Video affective analysis and prediction is an important and challenging issue, which has drawn the attention of many researchers recently. The Emotional Impact of Movies task has been held for three years, so there are many participants who took part in the challenge in 2015 and 2016 [4,9].
In this section, we will describe the main approaches for the subtasks, including feature extraction, pre-processing, prediction models, fusion and post-processing methods.
Feature extraction. Except for the baseline features provided by the organizers, the extended Geneva Minimalistic Acoustic Parameter Set (eGeMAPS) [6] is extracted from audio channel, which contains 88 features and has been proved effective in the same task of last year [8]. In our experiments, we extract them with the OpenSMILE toolkit [7] from 5-second-long segments which are cut from original videos in advance.
As for the visual features, the general purpose visual features provided by the organizers (except CNN features) are merged into one large feature. This is mainly on account of the fact that these features are short and complementary, and that combining them can greatly reduce the training workload to try every one of them.

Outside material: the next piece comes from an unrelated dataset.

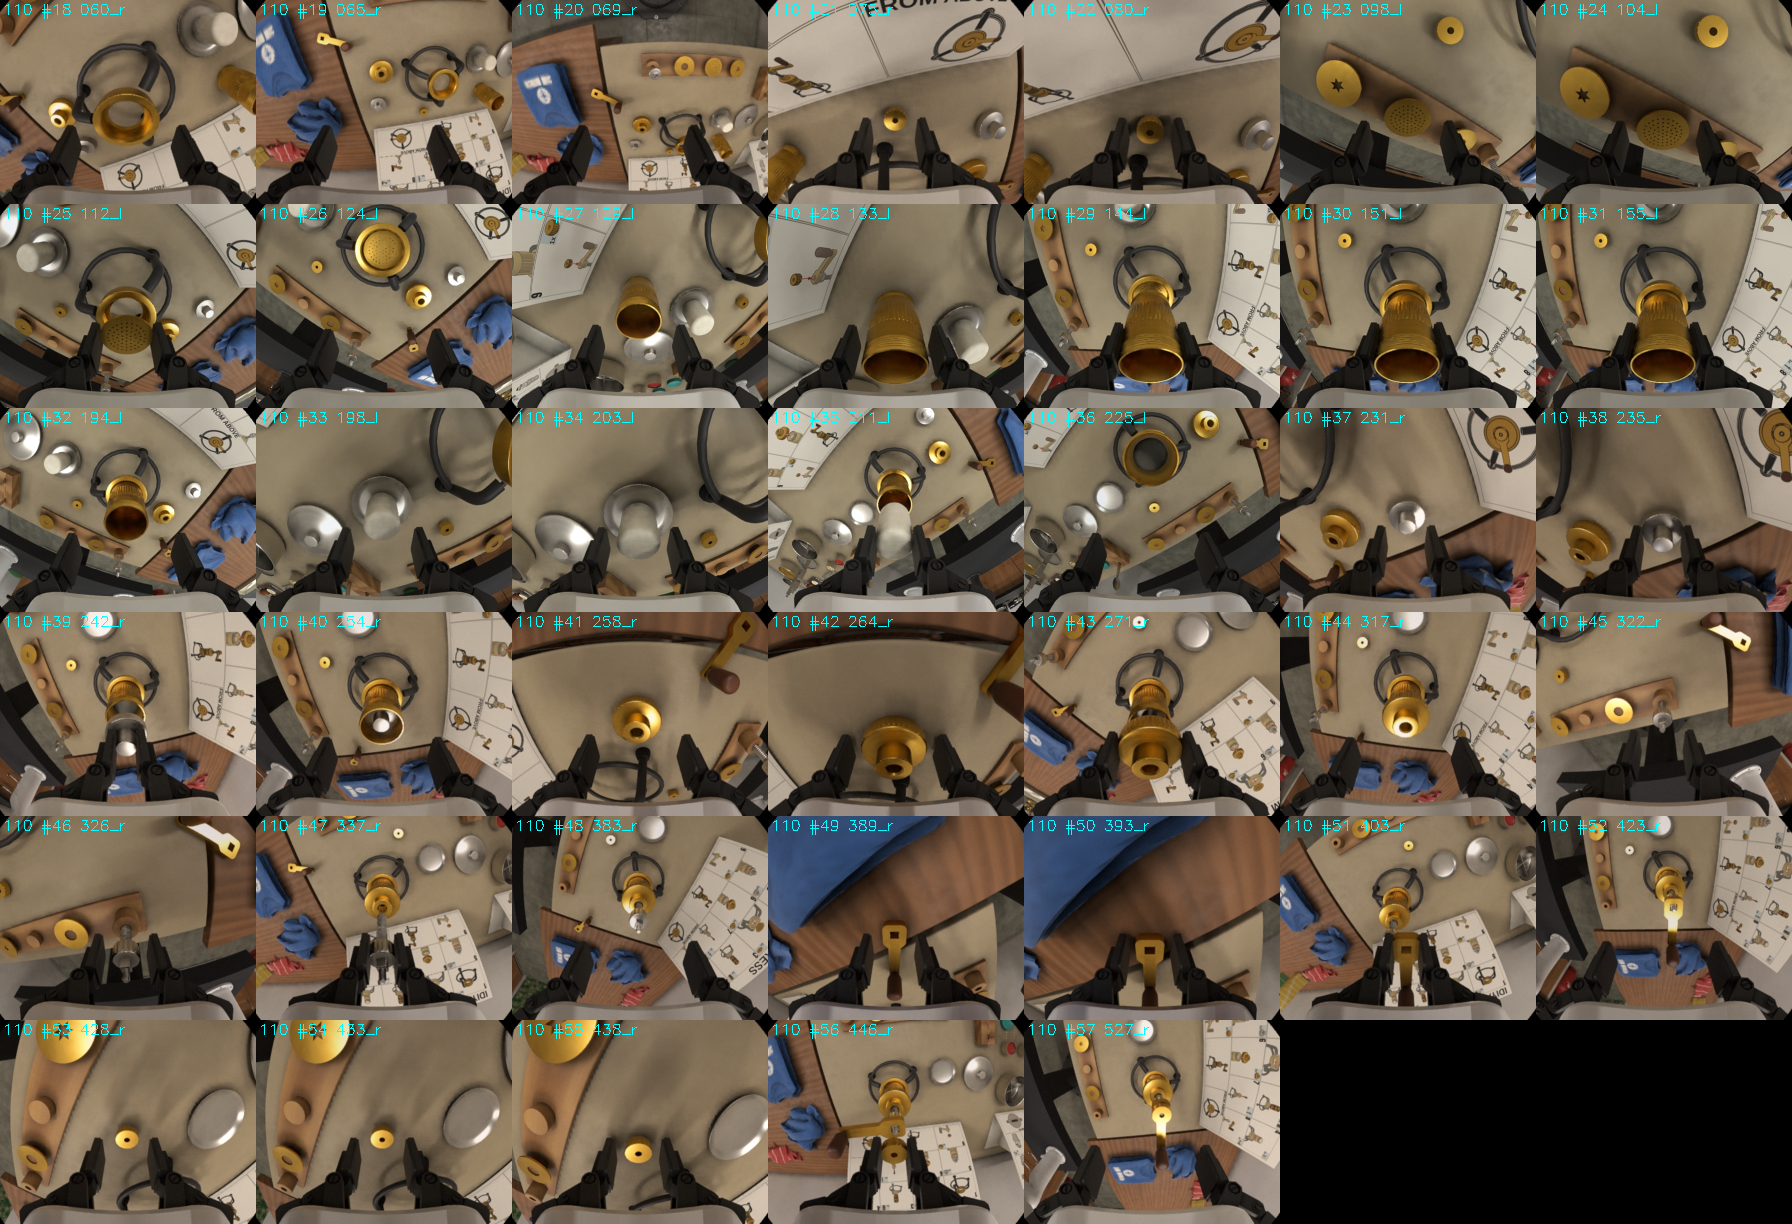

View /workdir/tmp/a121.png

All input features are scaled into vectors of zero mean and unit variance for normalization.
Prediction models. Two aspects of models are adopted in our experiments, which are traditional machine learning models and time-sequential models. Specifically, the traditional models consist of Support Vector Regression (SVR) and AdaBoost while the time-sequential ones are Long-Short Term Memory (LSTM) models. The LSTM models may capture the emotional flow of video and enhance the performance. We take the problem as a Sequenceto-One regression problem and the input features of LSTM models are segmented in a 10-second-long sliding window of 5 seconds overlapping.
All models are trained separately for valence and arousal.
Fusion methods. To combine features of different modalities, except for the early fusion method which simply concatenates different features, late fusion method is also considered. As for the traditional prediction models, average fusion is used to avoid overfitting. As for the LSTM models, the hidden vectors of several LSTM models taking different inputs are fused using an one-layer fullyconnected network to obtain final prediction, which is trained with LSTM models simultaneously.
After fusion, to reduce the fluctuation of output and smooth out the random noise, a 25-frame-long triangle filter is applied to each video.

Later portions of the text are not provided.